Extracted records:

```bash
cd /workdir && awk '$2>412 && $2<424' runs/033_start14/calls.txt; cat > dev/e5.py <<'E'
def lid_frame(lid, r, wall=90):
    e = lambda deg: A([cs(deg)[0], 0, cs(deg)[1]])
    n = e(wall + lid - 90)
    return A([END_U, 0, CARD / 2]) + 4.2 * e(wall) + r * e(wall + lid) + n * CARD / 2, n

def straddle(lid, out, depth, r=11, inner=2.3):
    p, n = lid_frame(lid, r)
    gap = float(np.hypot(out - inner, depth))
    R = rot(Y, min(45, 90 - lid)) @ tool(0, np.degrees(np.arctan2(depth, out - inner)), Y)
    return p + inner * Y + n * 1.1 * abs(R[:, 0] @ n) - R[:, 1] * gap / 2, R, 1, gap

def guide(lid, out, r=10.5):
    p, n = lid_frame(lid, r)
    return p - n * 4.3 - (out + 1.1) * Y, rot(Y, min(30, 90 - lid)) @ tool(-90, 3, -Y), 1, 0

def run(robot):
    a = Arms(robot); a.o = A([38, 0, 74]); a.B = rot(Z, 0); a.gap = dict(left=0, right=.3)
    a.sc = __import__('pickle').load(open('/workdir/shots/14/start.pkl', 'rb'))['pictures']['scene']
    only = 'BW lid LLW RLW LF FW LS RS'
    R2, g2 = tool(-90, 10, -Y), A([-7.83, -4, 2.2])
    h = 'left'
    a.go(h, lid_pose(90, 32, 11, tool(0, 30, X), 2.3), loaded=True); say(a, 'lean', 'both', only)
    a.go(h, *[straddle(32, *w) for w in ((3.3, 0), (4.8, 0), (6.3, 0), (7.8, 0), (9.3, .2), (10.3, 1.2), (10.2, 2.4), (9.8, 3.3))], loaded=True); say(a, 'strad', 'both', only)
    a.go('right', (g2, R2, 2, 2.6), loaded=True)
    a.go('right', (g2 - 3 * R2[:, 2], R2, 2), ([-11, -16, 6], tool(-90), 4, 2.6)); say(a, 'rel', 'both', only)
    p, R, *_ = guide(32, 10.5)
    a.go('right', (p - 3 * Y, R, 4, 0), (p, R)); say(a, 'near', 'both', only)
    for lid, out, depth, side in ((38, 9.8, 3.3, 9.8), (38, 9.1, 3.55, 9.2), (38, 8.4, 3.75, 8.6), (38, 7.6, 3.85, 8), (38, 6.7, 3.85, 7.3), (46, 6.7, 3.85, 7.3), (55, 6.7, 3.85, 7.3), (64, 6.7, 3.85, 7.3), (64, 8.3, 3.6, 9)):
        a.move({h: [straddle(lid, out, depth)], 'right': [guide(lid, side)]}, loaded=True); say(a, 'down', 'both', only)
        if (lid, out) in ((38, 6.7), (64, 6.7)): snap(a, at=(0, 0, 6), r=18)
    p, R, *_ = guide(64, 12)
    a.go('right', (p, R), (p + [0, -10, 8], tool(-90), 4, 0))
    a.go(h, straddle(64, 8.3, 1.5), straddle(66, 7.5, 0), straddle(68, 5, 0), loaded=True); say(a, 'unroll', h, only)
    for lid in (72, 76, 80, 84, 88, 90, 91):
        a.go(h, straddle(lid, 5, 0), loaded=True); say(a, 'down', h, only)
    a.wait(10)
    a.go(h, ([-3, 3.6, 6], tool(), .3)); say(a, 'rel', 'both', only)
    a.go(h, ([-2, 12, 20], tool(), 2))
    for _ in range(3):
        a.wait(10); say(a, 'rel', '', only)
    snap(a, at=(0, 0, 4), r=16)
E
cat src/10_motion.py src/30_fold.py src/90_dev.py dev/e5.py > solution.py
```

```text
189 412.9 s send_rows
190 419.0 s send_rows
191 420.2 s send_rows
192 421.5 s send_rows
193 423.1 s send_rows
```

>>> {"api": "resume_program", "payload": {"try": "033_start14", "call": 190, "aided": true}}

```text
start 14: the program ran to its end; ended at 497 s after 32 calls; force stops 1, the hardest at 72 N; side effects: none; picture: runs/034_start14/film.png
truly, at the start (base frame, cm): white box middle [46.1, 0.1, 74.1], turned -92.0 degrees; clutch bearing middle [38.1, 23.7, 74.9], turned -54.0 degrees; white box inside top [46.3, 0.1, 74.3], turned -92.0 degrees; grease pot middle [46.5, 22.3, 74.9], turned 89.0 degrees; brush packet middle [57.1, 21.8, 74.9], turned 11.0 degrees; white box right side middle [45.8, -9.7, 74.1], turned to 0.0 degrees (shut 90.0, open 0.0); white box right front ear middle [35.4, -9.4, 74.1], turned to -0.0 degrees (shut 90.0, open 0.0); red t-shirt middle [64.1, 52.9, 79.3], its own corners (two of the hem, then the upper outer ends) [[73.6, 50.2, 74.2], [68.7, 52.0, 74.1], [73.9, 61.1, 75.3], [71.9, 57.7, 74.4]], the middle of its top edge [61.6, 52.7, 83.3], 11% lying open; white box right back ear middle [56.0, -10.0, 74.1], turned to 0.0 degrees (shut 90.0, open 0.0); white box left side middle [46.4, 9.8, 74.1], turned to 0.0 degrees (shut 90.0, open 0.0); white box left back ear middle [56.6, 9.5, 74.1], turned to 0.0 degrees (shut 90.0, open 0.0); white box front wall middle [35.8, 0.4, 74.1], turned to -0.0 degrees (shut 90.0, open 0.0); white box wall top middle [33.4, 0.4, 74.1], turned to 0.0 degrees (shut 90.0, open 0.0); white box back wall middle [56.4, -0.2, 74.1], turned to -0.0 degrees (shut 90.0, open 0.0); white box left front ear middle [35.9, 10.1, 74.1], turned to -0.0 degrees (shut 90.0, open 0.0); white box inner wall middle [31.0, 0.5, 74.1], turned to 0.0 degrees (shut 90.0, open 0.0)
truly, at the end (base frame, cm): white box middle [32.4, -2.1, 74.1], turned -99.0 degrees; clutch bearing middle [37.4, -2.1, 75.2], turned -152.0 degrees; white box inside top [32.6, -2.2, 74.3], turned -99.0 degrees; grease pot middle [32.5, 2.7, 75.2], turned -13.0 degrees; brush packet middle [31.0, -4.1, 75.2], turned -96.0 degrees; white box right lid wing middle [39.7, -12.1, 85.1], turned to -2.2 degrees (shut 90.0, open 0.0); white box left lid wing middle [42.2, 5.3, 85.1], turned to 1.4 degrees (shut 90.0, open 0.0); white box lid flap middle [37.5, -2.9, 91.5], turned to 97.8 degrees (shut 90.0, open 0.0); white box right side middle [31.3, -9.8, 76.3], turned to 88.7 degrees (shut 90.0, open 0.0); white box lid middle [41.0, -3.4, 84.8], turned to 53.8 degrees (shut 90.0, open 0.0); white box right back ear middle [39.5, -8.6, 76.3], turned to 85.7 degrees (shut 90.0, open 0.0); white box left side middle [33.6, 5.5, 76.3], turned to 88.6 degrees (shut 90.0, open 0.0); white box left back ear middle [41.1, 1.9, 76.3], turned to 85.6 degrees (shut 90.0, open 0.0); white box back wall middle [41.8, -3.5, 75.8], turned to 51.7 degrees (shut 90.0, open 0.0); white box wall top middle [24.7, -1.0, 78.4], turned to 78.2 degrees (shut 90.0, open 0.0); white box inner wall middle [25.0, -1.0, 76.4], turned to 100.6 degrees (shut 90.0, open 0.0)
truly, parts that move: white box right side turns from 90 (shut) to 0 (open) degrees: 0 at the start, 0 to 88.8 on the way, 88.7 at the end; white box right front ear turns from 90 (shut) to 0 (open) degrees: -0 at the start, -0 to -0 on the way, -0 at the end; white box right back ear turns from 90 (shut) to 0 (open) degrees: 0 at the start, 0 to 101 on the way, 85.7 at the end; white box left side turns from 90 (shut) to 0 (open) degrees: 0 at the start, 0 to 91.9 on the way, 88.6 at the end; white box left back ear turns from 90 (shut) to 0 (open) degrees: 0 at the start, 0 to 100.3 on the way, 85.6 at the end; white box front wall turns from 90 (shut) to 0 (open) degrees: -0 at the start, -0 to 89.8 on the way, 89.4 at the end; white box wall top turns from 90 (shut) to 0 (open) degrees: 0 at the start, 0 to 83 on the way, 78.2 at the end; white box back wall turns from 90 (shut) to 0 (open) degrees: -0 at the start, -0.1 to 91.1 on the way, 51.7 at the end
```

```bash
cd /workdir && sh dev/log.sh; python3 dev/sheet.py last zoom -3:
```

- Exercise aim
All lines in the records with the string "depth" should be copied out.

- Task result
def straddle(lid, out, depth, r=11, inner=2.3):
    gap = float(np.hypot(out - inner, depth))
    R = rot(Y, min(45, 90 - lid)) @ tool(0, np.degrees(np.arctan2(depth, out - inner)), Y)
    for lid, out, depth, side in ((38, 9.8, 3.3, 9.8), (38, 9.1, 3.55, 9.2), (38, 8.4, 3.75, 8.6), (38, 7.6, 3.85, 8), (38, 6.7, 3.85, 7.3), (46, 6.7, 3.85, 7.3), (55, 6.7, 3.85, 7.3), (64, 6.7, 3.85, 7.3), (64, 8.3, 3.6, 9)):
        a.move({h: [straddle(lid, out, depth)], 'right': [guide(lid, side)]}, loaded=True); say(a, 'down', 'both', only)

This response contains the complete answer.